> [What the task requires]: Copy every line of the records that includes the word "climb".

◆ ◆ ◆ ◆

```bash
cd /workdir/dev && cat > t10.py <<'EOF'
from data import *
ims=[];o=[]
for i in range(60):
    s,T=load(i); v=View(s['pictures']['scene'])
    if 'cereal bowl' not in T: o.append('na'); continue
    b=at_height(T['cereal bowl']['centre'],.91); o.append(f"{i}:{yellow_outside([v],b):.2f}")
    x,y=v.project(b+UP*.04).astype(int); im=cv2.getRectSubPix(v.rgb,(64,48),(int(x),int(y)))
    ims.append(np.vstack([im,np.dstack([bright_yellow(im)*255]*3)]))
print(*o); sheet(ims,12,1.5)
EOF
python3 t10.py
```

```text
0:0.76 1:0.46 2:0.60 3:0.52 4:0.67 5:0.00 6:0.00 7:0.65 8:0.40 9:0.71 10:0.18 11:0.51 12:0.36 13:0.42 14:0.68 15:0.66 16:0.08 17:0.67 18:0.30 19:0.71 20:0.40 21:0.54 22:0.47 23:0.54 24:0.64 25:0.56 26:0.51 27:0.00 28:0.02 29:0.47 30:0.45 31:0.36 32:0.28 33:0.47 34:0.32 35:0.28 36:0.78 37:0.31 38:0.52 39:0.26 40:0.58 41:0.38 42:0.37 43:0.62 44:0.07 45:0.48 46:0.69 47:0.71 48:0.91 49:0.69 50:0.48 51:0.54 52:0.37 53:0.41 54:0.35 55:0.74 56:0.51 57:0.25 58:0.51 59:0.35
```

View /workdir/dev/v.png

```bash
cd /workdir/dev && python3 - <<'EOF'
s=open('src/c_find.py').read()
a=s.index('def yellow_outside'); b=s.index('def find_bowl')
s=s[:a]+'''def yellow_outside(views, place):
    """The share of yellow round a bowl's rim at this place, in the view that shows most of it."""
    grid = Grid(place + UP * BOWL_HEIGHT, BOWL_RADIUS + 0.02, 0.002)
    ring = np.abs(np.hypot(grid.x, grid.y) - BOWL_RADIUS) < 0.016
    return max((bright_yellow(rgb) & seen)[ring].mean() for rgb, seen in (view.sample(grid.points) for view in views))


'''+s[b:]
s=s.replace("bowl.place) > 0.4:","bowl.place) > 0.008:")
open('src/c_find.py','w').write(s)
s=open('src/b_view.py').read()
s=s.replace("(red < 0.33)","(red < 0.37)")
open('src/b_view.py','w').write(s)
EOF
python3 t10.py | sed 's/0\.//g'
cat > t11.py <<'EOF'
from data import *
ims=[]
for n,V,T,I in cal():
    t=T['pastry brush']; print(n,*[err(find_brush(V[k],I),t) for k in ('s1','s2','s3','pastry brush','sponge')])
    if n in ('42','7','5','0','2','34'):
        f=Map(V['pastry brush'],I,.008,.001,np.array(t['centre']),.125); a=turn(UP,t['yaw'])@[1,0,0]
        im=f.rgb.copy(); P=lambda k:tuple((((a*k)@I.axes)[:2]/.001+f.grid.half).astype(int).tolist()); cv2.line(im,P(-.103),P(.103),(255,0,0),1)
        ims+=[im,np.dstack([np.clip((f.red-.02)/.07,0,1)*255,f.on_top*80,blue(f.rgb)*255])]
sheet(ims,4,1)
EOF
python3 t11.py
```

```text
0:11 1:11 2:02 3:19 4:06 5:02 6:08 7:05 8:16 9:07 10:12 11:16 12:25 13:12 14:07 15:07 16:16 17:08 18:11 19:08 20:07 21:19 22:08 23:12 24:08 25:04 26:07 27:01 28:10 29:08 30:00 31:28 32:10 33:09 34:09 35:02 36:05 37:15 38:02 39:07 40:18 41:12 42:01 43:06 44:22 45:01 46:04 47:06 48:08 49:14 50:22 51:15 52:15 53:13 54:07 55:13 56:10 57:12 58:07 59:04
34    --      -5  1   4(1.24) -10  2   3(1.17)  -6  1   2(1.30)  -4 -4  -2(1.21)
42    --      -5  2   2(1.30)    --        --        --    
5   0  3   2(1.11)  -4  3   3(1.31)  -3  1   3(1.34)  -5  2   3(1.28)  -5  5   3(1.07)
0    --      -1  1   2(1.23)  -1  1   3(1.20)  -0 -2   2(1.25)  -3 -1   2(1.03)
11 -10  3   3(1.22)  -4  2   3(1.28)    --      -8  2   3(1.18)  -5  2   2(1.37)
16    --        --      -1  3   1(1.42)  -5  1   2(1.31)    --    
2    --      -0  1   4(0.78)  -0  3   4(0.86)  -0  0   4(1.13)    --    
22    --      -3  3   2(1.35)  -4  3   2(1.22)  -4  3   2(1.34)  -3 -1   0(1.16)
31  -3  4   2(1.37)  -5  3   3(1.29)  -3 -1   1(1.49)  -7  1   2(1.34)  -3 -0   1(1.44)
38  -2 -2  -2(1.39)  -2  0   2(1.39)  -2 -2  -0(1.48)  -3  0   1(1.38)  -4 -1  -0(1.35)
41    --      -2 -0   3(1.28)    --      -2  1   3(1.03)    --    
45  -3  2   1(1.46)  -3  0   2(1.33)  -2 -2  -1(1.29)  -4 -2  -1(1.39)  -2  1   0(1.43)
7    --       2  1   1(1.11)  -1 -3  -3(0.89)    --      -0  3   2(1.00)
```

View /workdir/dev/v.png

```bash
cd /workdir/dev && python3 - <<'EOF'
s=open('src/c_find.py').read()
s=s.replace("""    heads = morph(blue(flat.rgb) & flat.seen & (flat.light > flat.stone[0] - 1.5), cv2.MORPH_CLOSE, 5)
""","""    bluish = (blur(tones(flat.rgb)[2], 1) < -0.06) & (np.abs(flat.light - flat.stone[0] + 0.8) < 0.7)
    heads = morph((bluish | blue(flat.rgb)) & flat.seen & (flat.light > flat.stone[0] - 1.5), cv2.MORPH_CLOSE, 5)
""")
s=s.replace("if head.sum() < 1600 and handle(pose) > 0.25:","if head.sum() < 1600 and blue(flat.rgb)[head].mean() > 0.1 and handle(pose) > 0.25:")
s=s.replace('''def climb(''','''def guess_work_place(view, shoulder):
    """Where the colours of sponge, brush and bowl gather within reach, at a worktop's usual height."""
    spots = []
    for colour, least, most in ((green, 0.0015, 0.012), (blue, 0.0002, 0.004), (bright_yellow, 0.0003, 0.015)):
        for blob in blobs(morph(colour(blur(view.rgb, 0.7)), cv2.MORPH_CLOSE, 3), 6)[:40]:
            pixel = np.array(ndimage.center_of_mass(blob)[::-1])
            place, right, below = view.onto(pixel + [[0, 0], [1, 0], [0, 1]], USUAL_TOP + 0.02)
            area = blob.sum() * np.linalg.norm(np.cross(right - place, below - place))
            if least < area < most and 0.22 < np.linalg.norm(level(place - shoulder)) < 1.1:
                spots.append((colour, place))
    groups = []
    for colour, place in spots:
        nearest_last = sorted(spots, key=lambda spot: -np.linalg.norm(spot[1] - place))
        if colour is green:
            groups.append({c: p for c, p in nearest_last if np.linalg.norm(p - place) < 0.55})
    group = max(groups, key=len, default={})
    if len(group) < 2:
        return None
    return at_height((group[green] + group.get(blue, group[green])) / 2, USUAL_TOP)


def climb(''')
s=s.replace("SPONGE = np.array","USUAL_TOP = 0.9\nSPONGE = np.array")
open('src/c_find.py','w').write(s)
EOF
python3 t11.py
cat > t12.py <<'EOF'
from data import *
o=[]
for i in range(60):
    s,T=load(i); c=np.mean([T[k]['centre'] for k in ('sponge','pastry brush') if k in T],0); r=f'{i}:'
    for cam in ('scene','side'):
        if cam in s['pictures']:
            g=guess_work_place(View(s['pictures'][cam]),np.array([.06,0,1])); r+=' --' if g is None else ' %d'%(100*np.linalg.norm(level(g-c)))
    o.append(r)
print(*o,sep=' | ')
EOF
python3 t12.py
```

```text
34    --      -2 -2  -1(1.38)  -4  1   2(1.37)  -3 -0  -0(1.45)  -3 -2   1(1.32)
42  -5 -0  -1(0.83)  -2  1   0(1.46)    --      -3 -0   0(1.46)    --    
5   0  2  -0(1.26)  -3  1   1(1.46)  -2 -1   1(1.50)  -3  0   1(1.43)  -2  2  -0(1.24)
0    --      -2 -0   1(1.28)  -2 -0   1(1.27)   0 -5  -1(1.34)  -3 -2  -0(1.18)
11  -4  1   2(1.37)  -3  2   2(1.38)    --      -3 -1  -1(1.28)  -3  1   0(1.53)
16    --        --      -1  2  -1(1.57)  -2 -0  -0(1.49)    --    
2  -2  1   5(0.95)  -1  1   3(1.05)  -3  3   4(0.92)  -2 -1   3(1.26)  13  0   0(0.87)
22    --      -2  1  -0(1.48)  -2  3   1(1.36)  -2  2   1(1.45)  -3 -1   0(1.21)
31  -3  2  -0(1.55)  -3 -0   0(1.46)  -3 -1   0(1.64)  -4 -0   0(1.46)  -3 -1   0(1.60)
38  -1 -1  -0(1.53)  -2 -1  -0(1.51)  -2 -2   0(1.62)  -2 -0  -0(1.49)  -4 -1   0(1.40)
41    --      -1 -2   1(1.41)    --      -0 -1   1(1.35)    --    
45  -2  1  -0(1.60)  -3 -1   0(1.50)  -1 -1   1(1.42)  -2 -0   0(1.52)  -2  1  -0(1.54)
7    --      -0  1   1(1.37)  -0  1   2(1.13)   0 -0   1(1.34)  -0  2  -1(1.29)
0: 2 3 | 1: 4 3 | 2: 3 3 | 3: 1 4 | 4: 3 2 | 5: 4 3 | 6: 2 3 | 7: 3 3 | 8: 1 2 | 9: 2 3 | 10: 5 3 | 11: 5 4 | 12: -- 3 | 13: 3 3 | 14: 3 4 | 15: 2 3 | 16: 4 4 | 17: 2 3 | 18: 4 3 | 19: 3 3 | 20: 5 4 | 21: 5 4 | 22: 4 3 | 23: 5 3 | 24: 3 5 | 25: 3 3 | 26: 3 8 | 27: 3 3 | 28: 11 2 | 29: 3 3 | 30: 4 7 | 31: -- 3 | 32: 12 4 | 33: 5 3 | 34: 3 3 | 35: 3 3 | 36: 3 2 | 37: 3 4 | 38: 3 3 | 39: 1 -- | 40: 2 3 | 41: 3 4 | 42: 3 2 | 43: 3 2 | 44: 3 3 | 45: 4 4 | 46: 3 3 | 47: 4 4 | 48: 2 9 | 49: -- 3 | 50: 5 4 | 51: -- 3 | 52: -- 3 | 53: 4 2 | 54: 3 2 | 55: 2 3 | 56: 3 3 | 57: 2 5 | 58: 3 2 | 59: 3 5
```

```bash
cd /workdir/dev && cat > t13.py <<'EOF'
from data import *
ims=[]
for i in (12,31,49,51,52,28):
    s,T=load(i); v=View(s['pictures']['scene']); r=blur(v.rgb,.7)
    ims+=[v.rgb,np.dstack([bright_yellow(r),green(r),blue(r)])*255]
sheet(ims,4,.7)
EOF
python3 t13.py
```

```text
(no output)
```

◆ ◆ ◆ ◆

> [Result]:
s=s.replace('''def climb(''','''def guess_work_place(view, shoulder):
def climb(''')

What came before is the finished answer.